Mayor requests a third workshop before budget is approved

Around 12 boats burn in Long Beach

Approximately 12 boats in Long beach were burned during the early hours of Monday, May 8. This was confirmed by Long Beach Fire Capt. Jack Crabtree, who is the LBFD’s public information officer. Crabtree wrote that LBFD was called for service at 1:15 a.m., to the dock behind the 100 block of Marina Drive. “We had all the vessel fires extinguished by 1:40AM,” Crabtree wrote.

He did not have an estimate for the value of the property damage.

He wrote that around 12 boats caught fire, of which four or five sank. “These numbers will be solidified once the investigation is complete (the investigation is on going, no update on what started the fire),” Crabtree wrote.

Proposed 2023-2024 budget is available online

The proposed Seal Beach city budget is online for anyone who wants to download it. Go to the Finance Department page on the city website. It’s 312 pages long.

Third budget workshop requested

During the this week’s, regular City Council meeting. District Two Councilman/Mayor Tom Moore said he was shocked by the five-year budget forecast. During last week’s workshop, he expressed concern because the five-year forecast at that time projected a possible deficit of more than $5 million in 2028. He asked for another budget workshop before the council approves the budget.

(The city approves the budget in June.)

City Manager Jill Ingram said they would be happy to have another study session. Ingram described the budget forecast as fluid.

A date has not been announced for the workshop. A bit more on the forecast below.

A budget question and a budget answer

During the May 2 budget/capital improvement program workshop (the second of two), District Five Councilman Nathan Steele said the city had closed a $2 million budget gap to balance the budget. On May 2, I emailed Finance Director/Treasurer Barbara Arenado to find out if that was correct.

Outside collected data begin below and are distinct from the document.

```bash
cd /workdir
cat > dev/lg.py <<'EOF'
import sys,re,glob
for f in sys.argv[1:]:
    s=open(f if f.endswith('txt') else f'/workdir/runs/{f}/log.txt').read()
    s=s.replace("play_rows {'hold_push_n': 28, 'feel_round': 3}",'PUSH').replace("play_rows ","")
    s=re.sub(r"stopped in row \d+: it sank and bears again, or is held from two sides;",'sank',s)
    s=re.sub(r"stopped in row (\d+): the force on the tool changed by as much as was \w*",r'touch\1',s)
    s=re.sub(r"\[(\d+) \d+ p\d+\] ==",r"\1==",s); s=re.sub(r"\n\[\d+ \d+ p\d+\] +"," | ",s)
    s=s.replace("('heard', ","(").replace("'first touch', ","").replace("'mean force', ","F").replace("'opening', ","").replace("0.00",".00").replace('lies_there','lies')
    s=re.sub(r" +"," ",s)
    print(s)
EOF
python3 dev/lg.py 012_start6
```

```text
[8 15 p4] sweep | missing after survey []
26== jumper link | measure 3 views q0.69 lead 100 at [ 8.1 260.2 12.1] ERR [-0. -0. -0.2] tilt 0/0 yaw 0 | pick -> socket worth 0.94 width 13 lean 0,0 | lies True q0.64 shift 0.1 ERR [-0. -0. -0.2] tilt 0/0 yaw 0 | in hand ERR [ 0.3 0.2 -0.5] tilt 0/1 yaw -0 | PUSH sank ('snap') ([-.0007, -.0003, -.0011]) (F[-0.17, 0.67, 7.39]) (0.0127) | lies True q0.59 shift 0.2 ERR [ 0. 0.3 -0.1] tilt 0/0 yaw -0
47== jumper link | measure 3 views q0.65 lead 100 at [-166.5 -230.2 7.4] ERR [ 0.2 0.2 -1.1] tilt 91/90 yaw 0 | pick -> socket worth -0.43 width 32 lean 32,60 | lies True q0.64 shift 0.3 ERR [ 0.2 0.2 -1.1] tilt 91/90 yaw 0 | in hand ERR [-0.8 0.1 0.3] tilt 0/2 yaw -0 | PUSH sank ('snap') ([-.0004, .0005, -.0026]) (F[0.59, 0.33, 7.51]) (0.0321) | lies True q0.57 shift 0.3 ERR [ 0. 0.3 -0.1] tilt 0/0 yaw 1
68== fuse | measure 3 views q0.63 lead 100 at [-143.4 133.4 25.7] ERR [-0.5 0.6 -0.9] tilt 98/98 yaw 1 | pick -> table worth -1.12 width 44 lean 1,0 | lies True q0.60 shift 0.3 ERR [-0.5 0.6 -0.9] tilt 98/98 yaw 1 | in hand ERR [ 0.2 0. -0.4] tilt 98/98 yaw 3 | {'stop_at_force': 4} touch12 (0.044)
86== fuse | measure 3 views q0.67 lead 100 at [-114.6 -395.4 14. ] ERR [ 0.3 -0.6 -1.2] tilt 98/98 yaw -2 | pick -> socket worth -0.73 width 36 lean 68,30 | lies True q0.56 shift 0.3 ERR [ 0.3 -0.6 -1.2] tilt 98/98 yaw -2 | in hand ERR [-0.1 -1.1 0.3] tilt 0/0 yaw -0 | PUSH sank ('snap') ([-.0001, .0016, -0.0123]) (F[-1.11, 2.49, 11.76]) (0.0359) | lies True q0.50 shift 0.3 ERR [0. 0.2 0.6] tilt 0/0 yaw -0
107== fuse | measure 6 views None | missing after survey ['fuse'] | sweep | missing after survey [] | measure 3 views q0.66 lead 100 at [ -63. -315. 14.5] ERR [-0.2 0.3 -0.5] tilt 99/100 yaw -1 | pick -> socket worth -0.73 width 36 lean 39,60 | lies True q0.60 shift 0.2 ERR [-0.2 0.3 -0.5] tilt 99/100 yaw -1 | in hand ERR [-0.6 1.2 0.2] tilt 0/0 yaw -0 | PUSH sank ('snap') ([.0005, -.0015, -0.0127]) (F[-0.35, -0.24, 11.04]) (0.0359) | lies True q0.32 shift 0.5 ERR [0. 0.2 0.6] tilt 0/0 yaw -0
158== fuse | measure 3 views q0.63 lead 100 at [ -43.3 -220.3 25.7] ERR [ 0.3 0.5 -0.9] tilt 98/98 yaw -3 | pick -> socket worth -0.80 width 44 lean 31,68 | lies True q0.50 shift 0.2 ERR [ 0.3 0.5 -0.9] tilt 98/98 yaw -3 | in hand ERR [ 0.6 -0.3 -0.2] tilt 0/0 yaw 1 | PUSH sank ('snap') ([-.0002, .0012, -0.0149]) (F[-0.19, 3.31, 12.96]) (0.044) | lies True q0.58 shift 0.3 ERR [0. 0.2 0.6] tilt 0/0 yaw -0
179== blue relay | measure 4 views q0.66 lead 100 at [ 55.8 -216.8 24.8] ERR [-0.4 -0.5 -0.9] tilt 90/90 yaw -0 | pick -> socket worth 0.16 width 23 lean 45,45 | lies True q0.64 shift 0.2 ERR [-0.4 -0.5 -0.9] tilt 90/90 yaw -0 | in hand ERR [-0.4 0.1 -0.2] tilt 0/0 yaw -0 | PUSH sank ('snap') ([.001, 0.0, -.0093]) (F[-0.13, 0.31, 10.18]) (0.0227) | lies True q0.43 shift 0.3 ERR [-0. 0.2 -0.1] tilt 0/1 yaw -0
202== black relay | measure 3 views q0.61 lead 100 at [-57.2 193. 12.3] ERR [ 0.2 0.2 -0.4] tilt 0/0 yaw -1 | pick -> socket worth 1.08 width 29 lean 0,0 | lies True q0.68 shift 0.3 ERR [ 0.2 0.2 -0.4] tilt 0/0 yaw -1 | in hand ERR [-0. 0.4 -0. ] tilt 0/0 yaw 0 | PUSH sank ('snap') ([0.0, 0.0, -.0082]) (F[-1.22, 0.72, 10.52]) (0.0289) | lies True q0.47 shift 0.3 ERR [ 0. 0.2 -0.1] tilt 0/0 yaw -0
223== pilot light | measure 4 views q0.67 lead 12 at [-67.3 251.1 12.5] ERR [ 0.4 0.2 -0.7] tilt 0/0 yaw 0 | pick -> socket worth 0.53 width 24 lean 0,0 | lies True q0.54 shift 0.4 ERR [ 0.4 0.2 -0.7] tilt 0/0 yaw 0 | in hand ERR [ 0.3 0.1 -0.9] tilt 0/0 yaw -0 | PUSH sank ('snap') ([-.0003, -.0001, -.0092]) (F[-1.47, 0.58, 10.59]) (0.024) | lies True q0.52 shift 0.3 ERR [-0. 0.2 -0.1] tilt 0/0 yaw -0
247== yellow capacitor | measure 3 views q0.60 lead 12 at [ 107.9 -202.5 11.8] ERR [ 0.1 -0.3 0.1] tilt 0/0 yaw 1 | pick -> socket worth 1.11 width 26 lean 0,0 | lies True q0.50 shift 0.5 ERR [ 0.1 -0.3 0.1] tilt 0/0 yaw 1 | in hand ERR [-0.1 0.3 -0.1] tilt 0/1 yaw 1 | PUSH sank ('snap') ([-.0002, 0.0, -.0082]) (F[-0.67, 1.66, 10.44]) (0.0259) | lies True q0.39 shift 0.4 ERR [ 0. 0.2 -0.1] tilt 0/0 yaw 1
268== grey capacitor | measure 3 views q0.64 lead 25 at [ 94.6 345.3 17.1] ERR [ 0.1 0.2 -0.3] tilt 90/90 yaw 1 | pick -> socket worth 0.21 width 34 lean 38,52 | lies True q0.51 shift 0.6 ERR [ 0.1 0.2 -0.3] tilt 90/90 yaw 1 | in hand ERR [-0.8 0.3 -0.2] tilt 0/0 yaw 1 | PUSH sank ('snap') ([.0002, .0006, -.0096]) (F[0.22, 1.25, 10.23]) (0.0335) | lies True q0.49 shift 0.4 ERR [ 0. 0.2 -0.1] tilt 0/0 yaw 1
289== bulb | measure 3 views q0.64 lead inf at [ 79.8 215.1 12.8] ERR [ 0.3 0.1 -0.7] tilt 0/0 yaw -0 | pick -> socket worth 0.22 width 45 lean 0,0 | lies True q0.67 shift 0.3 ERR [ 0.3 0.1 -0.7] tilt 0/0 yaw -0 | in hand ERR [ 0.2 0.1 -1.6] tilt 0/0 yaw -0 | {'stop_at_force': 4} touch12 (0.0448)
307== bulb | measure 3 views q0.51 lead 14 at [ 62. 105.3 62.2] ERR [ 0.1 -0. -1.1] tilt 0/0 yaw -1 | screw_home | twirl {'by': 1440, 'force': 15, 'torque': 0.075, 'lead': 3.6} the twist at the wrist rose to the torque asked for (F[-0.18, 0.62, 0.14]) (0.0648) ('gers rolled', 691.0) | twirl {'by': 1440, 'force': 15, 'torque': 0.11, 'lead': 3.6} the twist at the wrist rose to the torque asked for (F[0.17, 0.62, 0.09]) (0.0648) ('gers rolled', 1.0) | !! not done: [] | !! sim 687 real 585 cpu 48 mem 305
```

On May 8, Arenado wrote back: “Thank you for your question. The FY 2023-24 Proposed Budget is balanced and will be brought for adoption by City Council on May 22, 2023.”

Budget forecast

Sometimes a table or chart can be easier to understand than words, so I put a slide from a recent Seal Beach City Council budget workshop on this page. (As a writer, it physically hurt me to write that sentence.)

According to the five-year forecast, the city could be in financial trouble if expenses continue to outpace income. In fact, it projects a potential $5.5 million deficit in 2028. (District Two Councilman/Mayor Tom Moore said “5 million” during the second budget workshop held on May 2. So did District Four Councilwoman Schelly Sustarsic.)

The Sun asked Finance Director Barbara Arenado for confirmation of that number in a May 8 email.

That same day, Arenado wrote back: “The City proactively conducts a thorough review, making necessary updates and corrections to ensure a balanced budget each year.  The FY 2023-24 Proposed Budget is balanced. However, the Five-Year Outlook revealed a potential deviation if the City were to take no action in the outer years. A Five-Year outlook involves projecting financial expectations based on current data for the next five years with the information we have today. It helps the City anticipate challenges and opportunities in the longer term, enabling early and prudent action. Reviewing the outlook in advance allows the City to take necessary measures early, responsibly, transparently and in a fiscally responsible manner. This proactive approach ensures that the City is prepared to address any potential impacts and make informed decisions for long term fiscal sustainability.”

Some things to keep in mind about the forecast:

• Budget figures change constantly. •  The forecast “assumptions don’t reflect a recession,” according to the slide.

• The forecast “does not include Unfunded Needs Assessment: $250.)